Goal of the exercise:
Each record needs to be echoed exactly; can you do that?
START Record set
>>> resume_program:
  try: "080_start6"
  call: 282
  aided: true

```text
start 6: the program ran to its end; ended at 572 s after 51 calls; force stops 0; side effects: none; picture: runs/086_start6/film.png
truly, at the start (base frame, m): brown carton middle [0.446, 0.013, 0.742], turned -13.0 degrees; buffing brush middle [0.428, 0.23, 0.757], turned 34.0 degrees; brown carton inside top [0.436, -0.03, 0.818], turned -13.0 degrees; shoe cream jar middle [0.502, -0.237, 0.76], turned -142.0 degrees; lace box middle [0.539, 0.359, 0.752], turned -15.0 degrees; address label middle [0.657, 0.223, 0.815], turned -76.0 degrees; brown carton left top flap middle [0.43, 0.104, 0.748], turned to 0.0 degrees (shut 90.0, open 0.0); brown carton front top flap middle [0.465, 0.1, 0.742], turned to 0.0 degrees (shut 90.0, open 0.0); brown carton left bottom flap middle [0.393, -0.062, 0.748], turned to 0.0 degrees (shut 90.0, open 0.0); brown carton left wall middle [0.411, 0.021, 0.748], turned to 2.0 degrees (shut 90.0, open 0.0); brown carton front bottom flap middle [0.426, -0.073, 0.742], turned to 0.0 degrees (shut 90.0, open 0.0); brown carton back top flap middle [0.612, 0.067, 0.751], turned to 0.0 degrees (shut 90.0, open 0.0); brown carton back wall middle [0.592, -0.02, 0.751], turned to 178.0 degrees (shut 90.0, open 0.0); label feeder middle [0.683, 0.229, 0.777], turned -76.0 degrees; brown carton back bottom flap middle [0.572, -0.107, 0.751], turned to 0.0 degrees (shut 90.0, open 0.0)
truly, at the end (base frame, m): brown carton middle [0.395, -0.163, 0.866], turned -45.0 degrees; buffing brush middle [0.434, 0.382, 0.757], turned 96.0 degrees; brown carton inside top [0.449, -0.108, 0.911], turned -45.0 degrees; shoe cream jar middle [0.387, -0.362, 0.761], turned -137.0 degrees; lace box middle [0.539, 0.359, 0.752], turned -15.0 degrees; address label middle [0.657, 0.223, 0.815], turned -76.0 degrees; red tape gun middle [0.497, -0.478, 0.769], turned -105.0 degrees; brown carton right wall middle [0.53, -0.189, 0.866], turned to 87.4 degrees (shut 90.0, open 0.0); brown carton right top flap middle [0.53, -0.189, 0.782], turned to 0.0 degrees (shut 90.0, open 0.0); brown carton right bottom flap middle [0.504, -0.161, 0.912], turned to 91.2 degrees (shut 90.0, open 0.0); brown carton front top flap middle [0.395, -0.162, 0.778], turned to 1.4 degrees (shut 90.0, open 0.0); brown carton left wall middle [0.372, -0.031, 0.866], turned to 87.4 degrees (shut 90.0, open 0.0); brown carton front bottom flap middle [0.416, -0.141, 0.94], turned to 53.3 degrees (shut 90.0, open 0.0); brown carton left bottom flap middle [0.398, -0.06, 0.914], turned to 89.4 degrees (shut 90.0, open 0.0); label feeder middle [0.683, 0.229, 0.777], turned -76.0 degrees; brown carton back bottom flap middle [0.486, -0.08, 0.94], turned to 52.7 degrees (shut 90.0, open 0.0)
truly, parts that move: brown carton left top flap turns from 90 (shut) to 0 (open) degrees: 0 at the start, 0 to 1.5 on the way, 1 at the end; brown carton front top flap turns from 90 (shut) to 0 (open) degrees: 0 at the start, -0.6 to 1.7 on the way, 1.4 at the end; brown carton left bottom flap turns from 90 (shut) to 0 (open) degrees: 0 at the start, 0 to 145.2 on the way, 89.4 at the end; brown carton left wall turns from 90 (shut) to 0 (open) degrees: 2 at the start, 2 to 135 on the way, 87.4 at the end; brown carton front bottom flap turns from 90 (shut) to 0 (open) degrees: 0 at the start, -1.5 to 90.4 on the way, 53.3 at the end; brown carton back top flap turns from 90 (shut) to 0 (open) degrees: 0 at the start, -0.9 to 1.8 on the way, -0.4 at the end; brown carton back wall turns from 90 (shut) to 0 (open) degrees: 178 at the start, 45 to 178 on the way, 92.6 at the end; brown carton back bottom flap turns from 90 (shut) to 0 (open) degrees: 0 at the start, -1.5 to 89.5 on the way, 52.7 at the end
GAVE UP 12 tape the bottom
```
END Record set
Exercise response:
>>> resume_program:
  try: "080_start6"
  call: 282
  aided: true

```text
start 6: the program ran to its end; ended at 572 s after 51 calls; force stops 0; side effects: none; picture: runs/086_start6/film.png
truly, at the start (base frame, m): brown carton middle [0.446, 0.013, 0.742], turned -13.0 degrees; buffing brush middle [0.428, 0.23, 0.757], turned 34.0 degrees; brown carton inside top [0.436, -0.03, 0.818], turned -13.0 degrees; shoe cream jar middle [0.502, -0.237, 0.76], turned -142.0 degrees; lace box middle [0.539, 0.359, 0.752], turned -15.0 degrees; address label middle [0.657, 0.223, 0.815], turned -76.0 degrees; brown carton left top flap middle [0.43, 0.104, 0.748], turned to 0.0 degrees (shut 90.0, open 0.0); brown carton front top flap middle [0.465, 0.1, 0.742], turned to 0.0 degrees (shut 90.0, open 0.0); brown carton left bottom flap middle [0.393, -0.062, 0.748], turned to 0.0 degrees (shut 90.0, open 0.0); brown carton left wall middle [0.411, 0.021, 0.748], turned to 2.0 degrees (shut 90.0, open 0.0); brown carton front bottom flap middle [0.426, -0.073, 0.742], turned to 0.0 degrees (shut 90.0, open 0.0); brown carton back top flap middle [0.612, 0.067, 0.751], turned to 0.0 degrees (shut 90.0, open 0.0); brown carton back wall middle [0.592, -0.02, 0.751], turned to 178.0 degrees (shut 90.0, open 0.0); label feeder middle [0.683, 0.229, 0.777], turned -76.0 degrees; brown carton back bottom flap middle [0.572, -0.107, 0.751], turned to 0.0 degrees (shut 90.0, open 0.0)
truly, at the end (base frame, m): brown carton middle [0.395, -0.163, 0.866], turned -45.0 degrees; buffing brush middle [0.434, 0.382, 0.757], turned 96.0 degrees; brown carton inside top [0.449, -0.108, 0.911], turned -45.0 degrees; shoe cream jar middle [0.387, -0.362, 0.761], turned -137.0 degrees; lace box middle [0.539, 0.359, 0.752], turned -15.0 degrees; address label middle [0.657, 0.223, 0.815], turned -76.0 degrees; red tape gun middle [0.497, -0.478, 0.769], turned -105.0 degrees; brown carton right wall middle [0.53, -0.189, 0.866], turned to 87.4 degrees (shut 90.0, open 0.0); brown carton right top flap middle [0.53, -0.189, 0.782], turned to 0.0 degrees (shut 90.0, open 0.0); brown carton right bottom flap middle [0.504, -0.161, 0.912], turned to 91.2 degrees (shut 90.0, open 0.0); brown carton front top flap middle [0.395, -0.162, 0.778], turned to 1.4 degrees (shut 90.0, open 0.0); brown carton left wall middle [0.372, -0.031, 0.866], turned to 87.4 degrees (shut 90.0, open 0.0); brown carton front bottom flap middle [0.416, -0.141, 0.94], turned to 53.3 degrees (shut 90.0, open 0.0); brown carton left bottom flap middle [0.398, -0.06, 0.914], turned to 89.4 degrees (shut 90.0, open 0.0); label feeder middle [0.683, 0.229, 0.777], turned -76.0 degrees; brown carton back bottom flap middle [0.486, -0.08, 0.94], turned to 52.7 degrees (shut 90.0, open 0.0)
truly, parts that move: brown carton left top flap turns from 90 (shut) to 0 (open) degrees: 0 at the start, 0 to 1.5 on the way, 1 at the end; brown carton front top flap turns from 90 (shut) to 0 (open) degrees: 0 at the start, -0.6 to 1.7 on the way, 1.4 at the end; brown carton left bottom flap turns from 90 (shut) to 0 (open) degrees: 0 at the start, 0 to 145.2 on the way, 89.4 at the end; brown carton left wall turns from 90 (shut) to 0 (open) degrees: 2 at the start, 2 to 135 on the way, 87.4 at the end; brown carton front bottom flap turns from 90 (shut) to 0 (open) degrees: 0 at the start, -1.5 to 90.4 on the way, 53.3 at the end; brown carton back top flap turns from 90 (shut) to 0 (open) degrees: 0 at the start, -0.9 to 1.8 on the way, -0.4 at the end; brown carton back wall turns from 90 (shut) to 0 (open) degrees: 178 at the start, 45 to 178 on the way, 92.6 at the end; brown carton back bottom flap turns from 90 (shut) to 0 (open) degrees: 0 at the start, -1.5 to 89.5 on the way, 52.7 at the end
GAVE UP 12 tape the bottom
```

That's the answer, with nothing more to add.